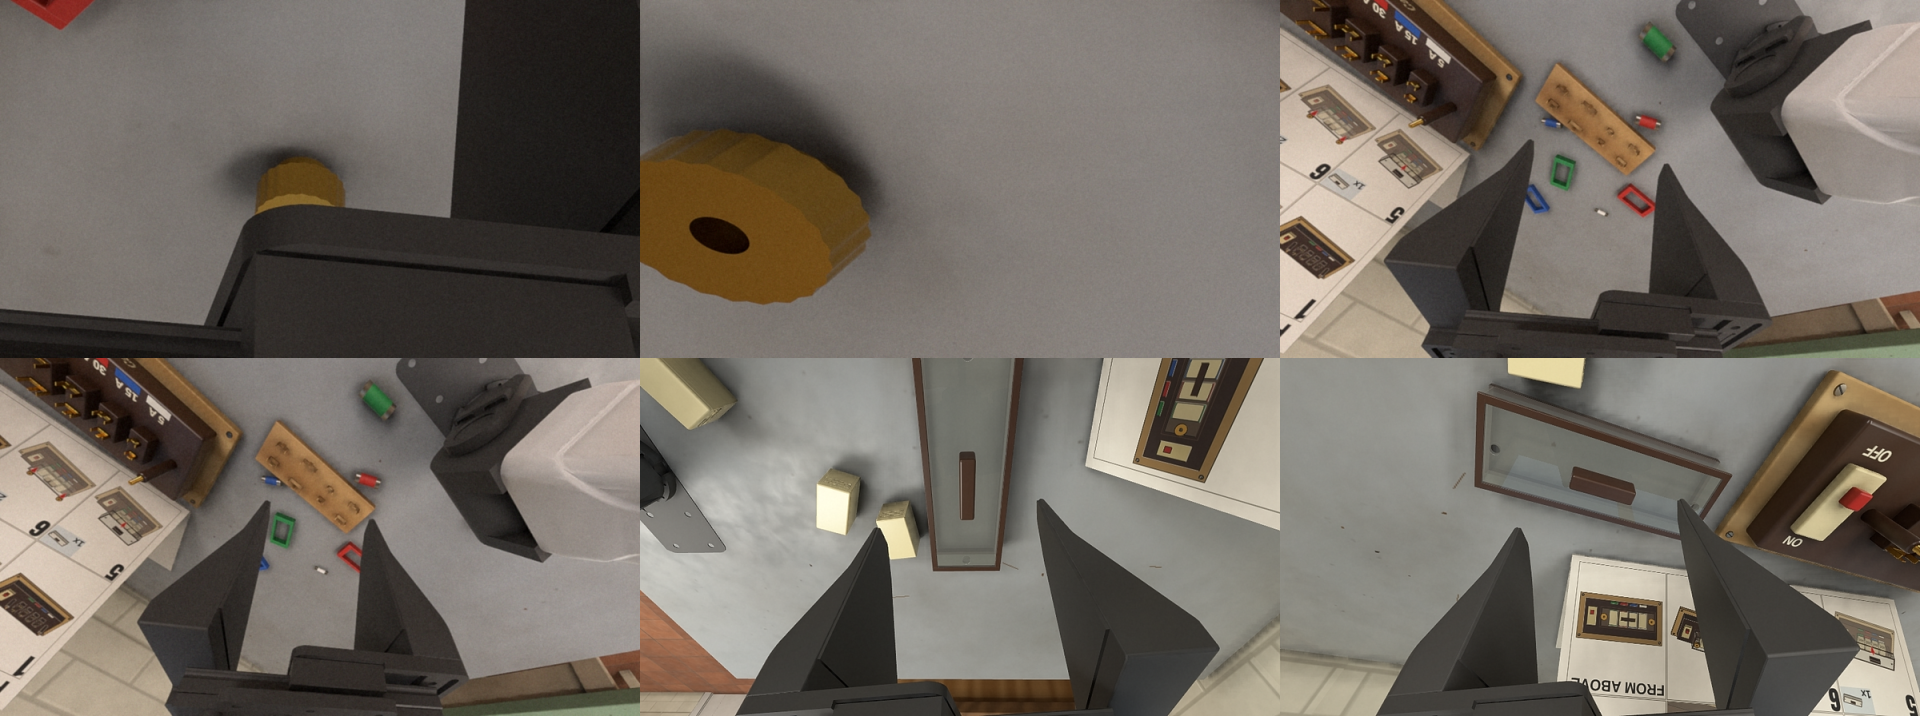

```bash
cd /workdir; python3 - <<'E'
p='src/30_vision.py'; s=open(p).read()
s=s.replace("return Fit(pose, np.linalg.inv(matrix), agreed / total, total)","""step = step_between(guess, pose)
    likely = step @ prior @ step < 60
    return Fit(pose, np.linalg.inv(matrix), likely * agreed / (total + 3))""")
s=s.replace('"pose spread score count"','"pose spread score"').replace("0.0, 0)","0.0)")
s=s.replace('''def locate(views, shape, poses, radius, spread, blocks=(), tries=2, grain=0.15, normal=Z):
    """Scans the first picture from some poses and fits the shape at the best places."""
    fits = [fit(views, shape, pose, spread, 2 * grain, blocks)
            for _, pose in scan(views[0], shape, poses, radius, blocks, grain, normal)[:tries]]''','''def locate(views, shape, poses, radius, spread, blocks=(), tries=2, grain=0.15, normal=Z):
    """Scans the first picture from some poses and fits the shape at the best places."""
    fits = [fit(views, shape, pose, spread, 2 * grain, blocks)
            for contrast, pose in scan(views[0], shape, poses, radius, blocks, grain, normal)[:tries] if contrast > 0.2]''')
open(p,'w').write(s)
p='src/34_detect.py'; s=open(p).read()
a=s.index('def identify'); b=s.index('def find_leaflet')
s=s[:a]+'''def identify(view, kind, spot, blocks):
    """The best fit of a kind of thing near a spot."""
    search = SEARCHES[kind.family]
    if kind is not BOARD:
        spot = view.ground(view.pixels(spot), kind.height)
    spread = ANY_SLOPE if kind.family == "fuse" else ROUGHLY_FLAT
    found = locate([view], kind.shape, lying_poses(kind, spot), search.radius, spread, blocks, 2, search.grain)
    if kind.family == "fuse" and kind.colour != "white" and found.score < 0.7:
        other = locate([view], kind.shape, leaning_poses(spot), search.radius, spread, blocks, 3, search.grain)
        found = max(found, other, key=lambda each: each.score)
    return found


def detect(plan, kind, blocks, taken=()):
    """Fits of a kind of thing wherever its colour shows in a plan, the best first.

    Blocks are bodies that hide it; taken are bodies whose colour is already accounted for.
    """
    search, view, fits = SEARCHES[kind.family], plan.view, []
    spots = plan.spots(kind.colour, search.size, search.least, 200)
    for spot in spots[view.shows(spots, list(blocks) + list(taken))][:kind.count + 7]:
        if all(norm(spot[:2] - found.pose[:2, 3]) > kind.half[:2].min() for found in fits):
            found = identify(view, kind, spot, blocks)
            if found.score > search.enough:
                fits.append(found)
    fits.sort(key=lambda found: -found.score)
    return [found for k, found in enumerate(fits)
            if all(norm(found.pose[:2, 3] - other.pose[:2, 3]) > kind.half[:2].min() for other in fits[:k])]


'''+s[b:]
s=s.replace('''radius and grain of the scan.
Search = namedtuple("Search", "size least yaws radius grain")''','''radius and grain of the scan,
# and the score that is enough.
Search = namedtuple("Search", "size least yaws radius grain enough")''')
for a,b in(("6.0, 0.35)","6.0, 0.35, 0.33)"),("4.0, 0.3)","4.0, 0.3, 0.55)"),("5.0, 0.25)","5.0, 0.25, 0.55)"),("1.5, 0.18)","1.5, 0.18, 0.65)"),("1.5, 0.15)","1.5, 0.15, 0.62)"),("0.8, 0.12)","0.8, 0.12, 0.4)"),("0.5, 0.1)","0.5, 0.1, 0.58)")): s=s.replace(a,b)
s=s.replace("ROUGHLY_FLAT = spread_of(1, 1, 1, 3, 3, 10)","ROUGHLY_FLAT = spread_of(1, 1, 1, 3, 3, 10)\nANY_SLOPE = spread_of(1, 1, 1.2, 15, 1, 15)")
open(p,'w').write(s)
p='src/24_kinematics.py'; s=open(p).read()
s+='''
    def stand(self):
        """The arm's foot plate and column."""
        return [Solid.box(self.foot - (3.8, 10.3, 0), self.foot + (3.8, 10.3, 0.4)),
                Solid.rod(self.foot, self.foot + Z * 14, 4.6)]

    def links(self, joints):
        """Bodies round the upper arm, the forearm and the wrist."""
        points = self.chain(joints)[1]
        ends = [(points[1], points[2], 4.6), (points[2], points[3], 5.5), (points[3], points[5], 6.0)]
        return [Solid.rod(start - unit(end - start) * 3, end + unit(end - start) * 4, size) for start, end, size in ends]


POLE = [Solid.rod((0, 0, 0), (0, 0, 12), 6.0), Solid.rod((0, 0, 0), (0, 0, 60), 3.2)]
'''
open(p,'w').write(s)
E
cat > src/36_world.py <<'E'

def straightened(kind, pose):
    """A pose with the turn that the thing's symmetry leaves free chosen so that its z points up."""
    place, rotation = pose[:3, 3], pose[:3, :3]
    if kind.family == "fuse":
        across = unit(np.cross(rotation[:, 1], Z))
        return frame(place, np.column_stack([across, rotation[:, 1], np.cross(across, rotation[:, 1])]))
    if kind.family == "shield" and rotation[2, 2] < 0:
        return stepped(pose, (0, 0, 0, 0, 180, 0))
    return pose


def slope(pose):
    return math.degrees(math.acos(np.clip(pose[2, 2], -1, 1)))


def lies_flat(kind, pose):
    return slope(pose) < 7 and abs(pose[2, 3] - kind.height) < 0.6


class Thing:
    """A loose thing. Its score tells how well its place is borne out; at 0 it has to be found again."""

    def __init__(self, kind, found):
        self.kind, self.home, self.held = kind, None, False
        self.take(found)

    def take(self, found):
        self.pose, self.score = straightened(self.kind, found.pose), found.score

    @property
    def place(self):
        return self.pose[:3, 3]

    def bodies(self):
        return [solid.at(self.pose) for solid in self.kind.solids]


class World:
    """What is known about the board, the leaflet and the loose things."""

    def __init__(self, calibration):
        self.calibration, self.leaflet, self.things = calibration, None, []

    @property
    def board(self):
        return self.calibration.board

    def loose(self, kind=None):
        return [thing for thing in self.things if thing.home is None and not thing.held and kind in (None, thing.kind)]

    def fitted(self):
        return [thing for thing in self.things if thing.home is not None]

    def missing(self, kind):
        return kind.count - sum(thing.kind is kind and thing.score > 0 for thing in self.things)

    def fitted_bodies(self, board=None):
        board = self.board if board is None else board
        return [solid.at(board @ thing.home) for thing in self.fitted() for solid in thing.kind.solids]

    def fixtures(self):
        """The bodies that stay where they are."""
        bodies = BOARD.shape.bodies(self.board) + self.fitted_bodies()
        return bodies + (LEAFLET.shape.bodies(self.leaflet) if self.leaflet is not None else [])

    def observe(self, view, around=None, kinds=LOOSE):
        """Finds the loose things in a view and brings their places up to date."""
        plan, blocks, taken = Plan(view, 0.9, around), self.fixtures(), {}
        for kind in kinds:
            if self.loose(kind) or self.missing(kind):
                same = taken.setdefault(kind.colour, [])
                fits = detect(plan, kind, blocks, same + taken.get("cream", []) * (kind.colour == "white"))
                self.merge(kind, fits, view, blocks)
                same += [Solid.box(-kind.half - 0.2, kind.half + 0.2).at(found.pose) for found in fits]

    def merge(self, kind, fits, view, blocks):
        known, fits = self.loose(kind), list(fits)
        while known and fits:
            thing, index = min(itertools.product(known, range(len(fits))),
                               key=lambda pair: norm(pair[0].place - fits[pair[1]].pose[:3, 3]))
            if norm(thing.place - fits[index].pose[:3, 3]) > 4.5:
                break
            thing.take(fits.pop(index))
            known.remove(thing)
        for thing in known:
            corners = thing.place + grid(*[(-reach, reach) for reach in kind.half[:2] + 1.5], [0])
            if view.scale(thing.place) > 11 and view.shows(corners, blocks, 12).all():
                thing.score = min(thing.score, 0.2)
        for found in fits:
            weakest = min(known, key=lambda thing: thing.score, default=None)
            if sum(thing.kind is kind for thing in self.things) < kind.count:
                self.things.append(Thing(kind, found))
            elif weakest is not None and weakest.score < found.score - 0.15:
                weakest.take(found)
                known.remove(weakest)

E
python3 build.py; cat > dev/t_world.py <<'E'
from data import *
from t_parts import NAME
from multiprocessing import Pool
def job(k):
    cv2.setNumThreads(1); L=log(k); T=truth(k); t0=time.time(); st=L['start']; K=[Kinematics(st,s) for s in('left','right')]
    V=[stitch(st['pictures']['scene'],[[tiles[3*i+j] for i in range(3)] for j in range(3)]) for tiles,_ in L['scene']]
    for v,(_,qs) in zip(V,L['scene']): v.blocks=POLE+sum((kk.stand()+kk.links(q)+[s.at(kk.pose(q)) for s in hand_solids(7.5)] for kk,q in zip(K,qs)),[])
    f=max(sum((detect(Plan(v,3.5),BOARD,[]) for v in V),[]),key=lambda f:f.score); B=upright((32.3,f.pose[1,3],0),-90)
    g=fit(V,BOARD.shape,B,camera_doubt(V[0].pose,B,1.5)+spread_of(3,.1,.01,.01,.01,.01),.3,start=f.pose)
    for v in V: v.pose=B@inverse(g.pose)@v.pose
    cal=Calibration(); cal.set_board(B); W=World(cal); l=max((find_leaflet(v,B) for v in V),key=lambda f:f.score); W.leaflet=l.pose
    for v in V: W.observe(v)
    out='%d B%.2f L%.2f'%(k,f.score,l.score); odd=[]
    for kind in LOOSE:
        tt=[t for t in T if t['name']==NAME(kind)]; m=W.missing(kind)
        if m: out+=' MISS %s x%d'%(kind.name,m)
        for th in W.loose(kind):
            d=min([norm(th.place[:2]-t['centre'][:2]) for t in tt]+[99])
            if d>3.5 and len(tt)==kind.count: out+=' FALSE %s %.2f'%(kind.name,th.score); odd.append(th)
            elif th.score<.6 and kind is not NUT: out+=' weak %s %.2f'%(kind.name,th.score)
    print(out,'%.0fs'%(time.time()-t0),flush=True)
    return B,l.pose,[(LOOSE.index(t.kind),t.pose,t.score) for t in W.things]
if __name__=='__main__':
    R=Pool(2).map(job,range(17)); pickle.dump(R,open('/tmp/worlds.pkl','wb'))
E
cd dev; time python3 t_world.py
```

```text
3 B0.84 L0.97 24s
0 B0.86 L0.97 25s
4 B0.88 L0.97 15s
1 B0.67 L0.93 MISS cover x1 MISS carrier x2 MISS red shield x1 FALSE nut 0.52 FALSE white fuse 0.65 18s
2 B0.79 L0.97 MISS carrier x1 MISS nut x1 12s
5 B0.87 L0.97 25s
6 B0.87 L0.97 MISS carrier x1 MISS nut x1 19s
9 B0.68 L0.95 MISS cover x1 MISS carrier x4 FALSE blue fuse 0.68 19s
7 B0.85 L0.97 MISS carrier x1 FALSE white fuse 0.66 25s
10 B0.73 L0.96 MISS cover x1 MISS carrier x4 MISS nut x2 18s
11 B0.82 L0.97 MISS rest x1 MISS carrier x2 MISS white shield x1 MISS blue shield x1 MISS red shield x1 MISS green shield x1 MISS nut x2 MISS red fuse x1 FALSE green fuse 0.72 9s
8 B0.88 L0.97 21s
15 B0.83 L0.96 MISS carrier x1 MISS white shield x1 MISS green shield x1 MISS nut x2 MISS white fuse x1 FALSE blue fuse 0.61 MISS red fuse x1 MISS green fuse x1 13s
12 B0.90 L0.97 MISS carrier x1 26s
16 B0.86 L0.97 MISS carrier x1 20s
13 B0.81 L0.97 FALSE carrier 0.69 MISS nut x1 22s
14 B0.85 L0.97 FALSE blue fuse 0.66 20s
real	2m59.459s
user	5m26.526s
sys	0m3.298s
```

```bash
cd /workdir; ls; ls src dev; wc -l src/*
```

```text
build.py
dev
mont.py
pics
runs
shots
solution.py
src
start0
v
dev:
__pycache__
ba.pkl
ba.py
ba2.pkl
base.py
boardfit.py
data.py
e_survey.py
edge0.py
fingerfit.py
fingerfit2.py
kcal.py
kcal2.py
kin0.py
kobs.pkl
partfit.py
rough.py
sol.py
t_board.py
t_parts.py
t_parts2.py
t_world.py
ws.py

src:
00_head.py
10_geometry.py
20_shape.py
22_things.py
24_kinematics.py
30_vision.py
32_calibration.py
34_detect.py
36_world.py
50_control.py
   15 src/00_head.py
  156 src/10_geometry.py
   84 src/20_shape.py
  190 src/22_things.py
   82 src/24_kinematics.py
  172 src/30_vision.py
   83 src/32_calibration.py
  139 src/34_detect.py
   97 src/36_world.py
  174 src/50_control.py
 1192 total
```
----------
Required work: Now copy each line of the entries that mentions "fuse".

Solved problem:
    spread = ANY_SLOPE if kind.family == "fuse" else ROUGHLY_FLAT
    if kind.family == "fuse" and kind.colour != "white" and found.score < 0.7:
    if kind.family == "fuse":
1 B0.67 L0.93 MISS cover x1 MISS carrier x2 MISS red shield x1 FALSE nut 0.52 FALSE white fuse 0.65 18s
9 B0.68 L0.95 MISS cover x1 MISS carrier x4 FALSE blue fuse 0.68 19s
7 B0.85 L0.97 MISS carrier x1 FALSE white fuse 0.66 25s
11 B0.82 L0.97 MISS rest x1 MISS carrier x2 MISS white shield x1 MISS blue shield x1 MISS red shield x1 MISS green shield x1 MISS nut x2 MISS red fuse x1 FALSE green fuse 0.72 9s
15 B0.83 L0.96 MISS carrier x1 MISS white shield x1 MISS green shield x1 MISS nut x2 MISS white fuse x1 FALSE blue fuse 0.61 MISS red fuse x1 MISS green fuse x1 13s
14 B0.85 L0.97 FALSE blue fuse 0.66 20s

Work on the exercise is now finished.